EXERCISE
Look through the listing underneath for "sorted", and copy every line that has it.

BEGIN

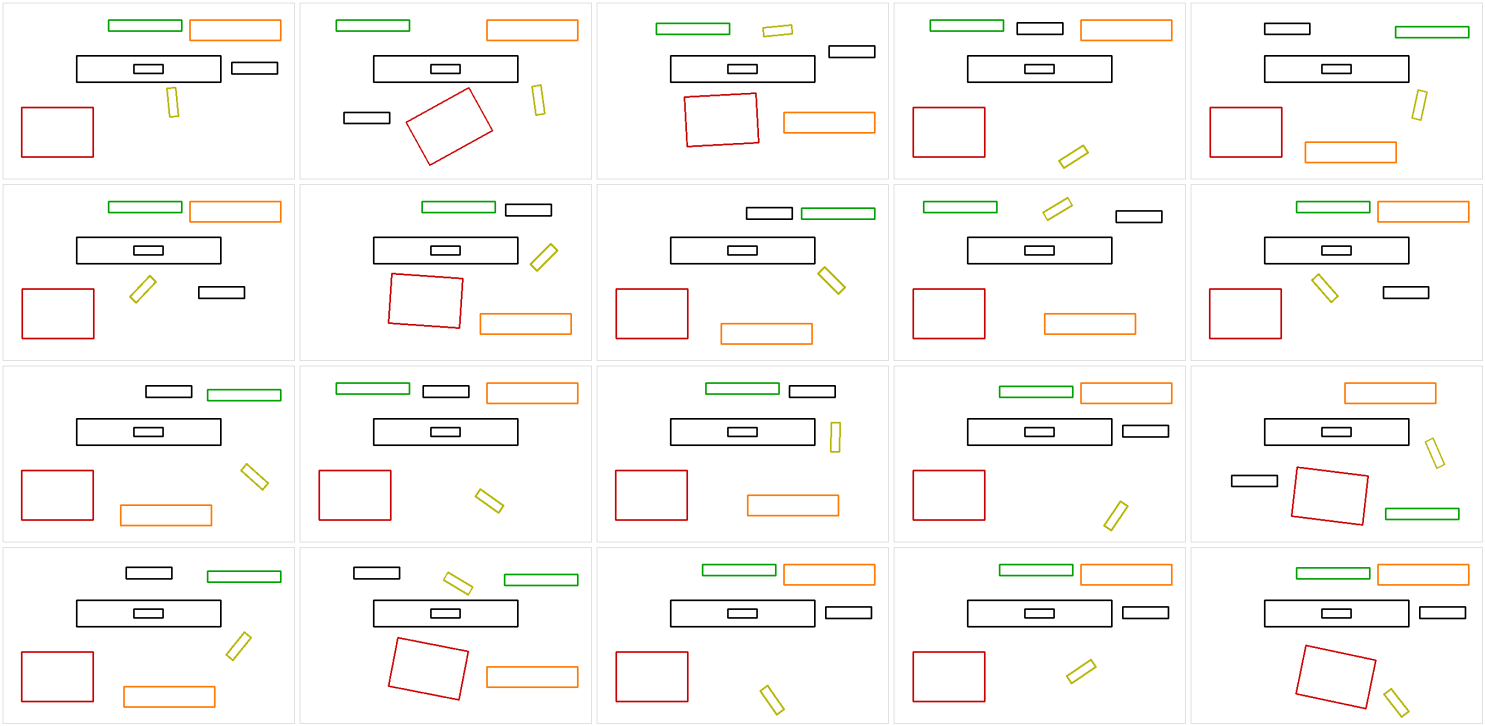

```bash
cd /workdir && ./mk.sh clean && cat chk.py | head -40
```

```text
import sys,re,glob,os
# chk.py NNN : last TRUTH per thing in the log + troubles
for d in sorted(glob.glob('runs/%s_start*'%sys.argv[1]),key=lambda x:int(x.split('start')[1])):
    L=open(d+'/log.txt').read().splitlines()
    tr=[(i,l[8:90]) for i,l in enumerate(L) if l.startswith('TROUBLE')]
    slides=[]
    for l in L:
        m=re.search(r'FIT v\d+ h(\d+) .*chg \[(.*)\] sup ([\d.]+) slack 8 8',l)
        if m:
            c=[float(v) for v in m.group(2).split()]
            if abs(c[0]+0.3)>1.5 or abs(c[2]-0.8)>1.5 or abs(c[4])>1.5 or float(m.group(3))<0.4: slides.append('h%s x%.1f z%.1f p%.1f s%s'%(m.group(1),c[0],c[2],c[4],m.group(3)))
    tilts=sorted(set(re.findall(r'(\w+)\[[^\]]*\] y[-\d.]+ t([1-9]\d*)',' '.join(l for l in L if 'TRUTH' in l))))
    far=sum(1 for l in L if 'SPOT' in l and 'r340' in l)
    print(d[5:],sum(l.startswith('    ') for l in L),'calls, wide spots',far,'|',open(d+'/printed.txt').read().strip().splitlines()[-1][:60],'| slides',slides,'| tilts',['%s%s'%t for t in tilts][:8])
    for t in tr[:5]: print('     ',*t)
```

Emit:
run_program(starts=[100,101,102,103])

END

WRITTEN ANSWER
for d in sorted(glob.glob('runs/%s_start*'%sys.argv[1]),key=lambda x:int(x.split('start')[1])):
    tilts=sorted(set(re.findall(r'(\w+)\[[^\]]*\] y[-\d.]+ t([1-9]\d*)',' '.join(l for l in L if 'TRUTH' in l))))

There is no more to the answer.